Pada dasarnya pers ada bukan untuk merugikan satu pihak melainkan memunculkan kebenaran ke permukaan. Seiring berjalannya waktu, 15 tahun berlalu kebebasan ini mengalami banyak dampak baik positif maupun negative. Salah satunya yaitu penyalahgunaan kebebasan pers itu sendiri. Kebebasan berpendapat yang bertanggung jawab dewasa ini jauh dari kata iya. Ada beberapa contoh kasus penyalahgunaan tersebut di media massa baik cetak, elektronik, maupun televise.

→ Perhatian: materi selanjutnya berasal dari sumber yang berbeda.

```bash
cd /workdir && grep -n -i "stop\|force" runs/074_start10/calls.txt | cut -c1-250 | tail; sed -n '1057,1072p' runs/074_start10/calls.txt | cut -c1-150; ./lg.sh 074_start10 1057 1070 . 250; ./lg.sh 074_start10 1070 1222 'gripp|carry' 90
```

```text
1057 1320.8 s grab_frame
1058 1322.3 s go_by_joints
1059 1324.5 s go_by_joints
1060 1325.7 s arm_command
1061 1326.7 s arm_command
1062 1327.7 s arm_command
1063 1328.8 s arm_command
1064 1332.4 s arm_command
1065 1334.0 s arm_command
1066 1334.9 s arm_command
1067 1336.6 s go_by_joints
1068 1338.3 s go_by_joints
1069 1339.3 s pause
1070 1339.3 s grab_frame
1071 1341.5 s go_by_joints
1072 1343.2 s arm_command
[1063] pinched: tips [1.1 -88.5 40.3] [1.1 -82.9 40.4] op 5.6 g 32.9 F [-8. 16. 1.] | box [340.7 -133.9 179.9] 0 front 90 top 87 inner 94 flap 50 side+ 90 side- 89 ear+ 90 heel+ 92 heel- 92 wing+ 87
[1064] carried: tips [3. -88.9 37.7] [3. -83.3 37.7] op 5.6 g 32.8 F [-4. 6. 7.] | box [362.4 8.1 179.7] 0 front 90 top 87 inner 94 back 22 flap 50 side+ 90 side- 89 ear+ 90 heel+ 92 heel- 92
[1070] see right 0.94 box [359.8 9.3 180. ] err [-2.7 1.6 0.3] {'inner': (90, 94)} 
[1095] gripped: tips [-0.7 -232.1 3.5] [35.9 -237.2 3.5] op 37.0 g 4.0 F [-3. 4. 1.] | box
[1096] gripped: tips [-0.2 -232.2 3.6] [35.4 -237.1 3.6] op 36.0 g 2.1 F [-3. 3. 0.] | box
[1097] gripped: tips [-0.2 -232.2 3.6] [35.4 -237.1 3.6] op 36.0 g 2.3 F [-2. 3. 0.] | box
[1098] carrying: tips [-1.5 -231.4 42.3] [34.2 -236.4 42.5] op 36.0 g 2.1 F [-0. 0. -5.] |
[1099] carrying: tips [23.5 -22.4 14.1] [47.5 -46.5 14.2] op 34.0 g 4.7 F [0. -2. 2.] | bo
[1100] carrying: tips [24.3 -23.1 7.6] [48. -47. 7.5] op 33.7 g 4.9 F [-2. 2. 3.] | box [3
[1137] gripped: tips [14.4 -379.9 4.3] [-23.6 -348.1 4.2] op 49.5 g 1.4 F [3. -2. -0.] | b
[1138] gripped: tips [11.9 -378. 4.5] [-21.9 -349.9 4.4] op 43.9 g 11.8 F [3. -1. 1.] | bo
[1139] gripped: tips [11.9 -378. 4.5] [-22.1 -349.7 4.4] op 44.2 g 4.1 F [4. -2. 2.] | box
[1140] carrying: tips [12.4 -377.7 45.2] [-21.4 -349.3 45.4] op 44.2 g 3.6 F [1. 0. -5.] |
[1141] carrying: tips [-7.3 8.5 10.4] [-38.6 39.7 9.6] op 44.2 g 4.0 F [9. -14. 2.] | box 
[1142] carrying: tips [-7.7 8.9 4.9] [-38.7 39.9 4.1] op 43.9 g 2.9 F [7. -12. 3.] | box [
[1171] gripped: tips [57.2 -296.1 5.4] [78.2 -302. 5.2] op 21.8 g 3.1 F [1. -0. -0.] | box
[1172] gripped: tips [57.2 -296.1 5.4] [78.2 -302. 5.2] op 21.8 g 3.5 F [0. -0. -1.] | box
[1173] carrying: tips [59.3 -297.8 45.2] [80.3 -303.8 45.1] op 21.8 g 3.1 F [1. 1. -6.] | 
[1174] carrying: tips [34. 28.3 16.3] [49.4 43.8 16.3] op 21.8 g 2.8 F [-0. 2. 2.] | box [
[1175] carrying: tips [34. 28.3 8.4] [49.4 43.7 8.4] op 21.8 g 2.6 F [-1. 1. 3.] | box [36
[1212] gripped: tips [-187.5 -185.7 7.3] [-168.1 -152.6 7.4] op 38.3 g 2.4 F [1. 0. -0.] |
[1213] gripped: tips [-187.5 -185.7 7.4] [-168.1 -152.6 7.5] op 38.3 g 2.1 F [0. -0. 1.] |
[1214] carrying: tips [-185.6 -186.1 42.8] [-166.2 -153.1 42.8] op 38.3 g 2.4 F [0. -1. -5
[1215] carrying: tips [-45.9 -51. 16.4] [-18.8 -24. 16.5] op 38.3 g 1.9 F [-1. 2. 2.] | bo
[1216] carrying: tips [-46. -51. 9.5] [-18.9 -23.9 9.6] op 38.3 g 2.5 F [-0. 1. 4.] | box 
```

1. Adanya dugaan indikasi pelanggaran Kode Etik Jurnalistik pada kasus video porno mirip artis Ariel dan Luna Maya saat pemeriksaan di Mabes Polsri karena wartawan mengambil gambar tanpa menyensor tersangka yang dirasa melanggar HAM karena hal tersebut bisa saja berdampak pada psikologi pelaku.
2. Pelanggaran Kode Etik Jurnalistik oleh SILET karena mengemukakan hal yang belum tentu kebenaran berupa opini yang dapat membentuk opini public dalam kasus letusan Gunung Merapi yang bisa menimbulkan ketakutan berlebihan bagi yang menonton siaran tersebut.
3. Kasus Antasari uang melibatkan wanita bernama Rani oleh TV One. Dalam kasus ini yang diwawancarai hanya  kerabat Rani yang dinilai subjektif, sedangkan kasusnya saja belum begitu terang saat itu
4. Pencitraan melalui media massa terutama kepemilikan pribadi. Menjelang Pemilihan Legislatif (Pileg) 9 April 2014 lalu Partai Politik maupun kadernya berlomba- lomba melakukan pencitraan. Mulai dari media cetak, eletronik maupun televisi yang digadang- gadang tidak murah namun demi citra baik di masyarakat hal tersebut sudah begitu umum dilakukan. Parahnya, beberapa pemilik stasiun TV swasta di Indonesia malah mau mencalonkan diri sebagai Presiden. Sebenarnya hal ini tidak menjadi masalah ketika media yang dimilikinya menjalankan fungsi sebagaimana mestinya, bukan menjadi sarana pencitraan terus menerus. Entah itu iklan, kuis atau bahkan aksi social dan kampanye yang disiarkan berulang-ulang tentang si empunya TV.

Hal diatas hanya sebagian kecil dari penyalahgunaan kebebasan pers di Indonesia yang menerus terjadi kalau didiamkan. Dewan Pers kemungkinan sudah menegur bahkan menindak kasus-kasus seperti di atas namun kasus tersebut setiap harinya akan terus ada baik yang dilaporkan ke ICW maupun tidak. Maka peran sebagai Wartawan kampus, tetaplah berpegang pada kode etik Jurnalistik yang berlandaskan UUD 1945 dan Pancasila agar tercipta kebebasan PErs yang bertanggung jawab dalam memberitakan tentang kampus. Penyalahgunaan tersebut juga cenderung dilakukan wartawan yang belum professional. Apabila selama menjadi wartawan kampus sudah mulai menjalani tugas secara professional maka saat terjun ke dunia jurnalistik Indonesia akan menyesuaikan dan terbiasa professional. Hal ini dirasa dapat meminimalisir terjadinya penyalahgunaan seperti itu lagi dan lagi.